23.07.2012 0

Business: Law change in France has many professionals as confused as the trust holders

Can I trust my trust?

French financial advisers reported a state of bewilderment last month in fiduciary companies and among accountants specialising in trusts, as the date for declaring an interest in trusts - 15th June - passed with many unaware or unsure of how to report it.

With minimal guidelines to work with, professionals were left scratching their heads as to how to deal with the issue correctly. Did they have to declare all of the assets held in the trust as detailed within the new Loi de Finances Rectificative pour 2011 (which contains measures that oblige trusts and their trustees to report on the trust's French assets, their French beneficiaries, and/or any French settlers)? And if so, to what extent do they need to go to?

Some say that the French government could request a full professional valuation of the trust each year, something that will be both costly and time consuming to produce, while others interpret this in a less detailed fashion.

The current rules state that for this year's returns, the valuation of the trust (as it stood) on 1st January 2012 must be used when completing an individual's wealth tax return.  But it appears that there are conflicting opinions and interpretations of the matter. Caroline Cohen, a London-based tax specialist qualified both in the UK and France, reported in the International Advisor that there is an exception to the filing requirements, as they are understood to exist, "when the trustees hold exclusively French financial investments". In such a case, "the trustees do not need to fulfil the reporting obligations (set out in the new Loi de Finances Rectificative) unless the settler or beneficiary becomes a French tax resident.

Cohen, of the French Law Practice that specialises in cross-border tax and legal matters, added: "this is good news for trustees that have invested in France only in financial assets."
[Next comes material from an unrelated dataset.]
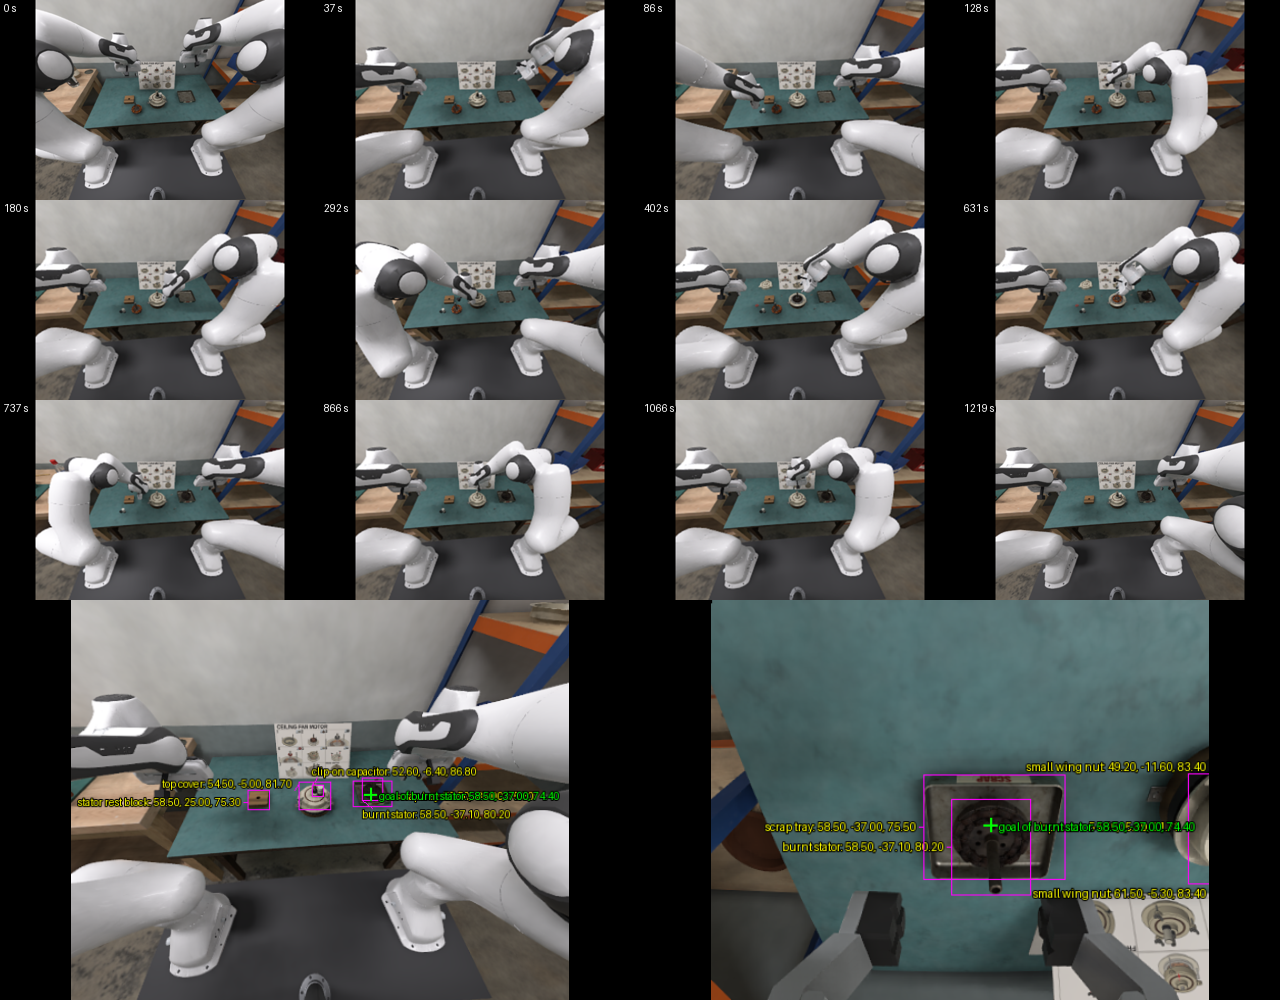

Gerry Brown (the prudential technical manager) reported that this particular area is exceedingly complex, and therefore not easy to address in specific terms. But he is certain that the new rules are likely to affect many people.

"There must be many French resident UK expats who have set up trusts before leaving the UK, or who are French resident beneficiaries of family trusts established by parents or grandparents," he noted. "It is unlikely that these trusts will hold only French assets, so [for them], a reporting requirement will arise."

With all the confusion and rumours rife of a possible six month extension being granted to 15th June deadline, some people have played it safe and reported the existence of the trust as security against an additional tax penalty of up to 40 per cent and a fine of 10,000 euros, or five per cent of the trust value (which ever is the greater) if they had failed to do so.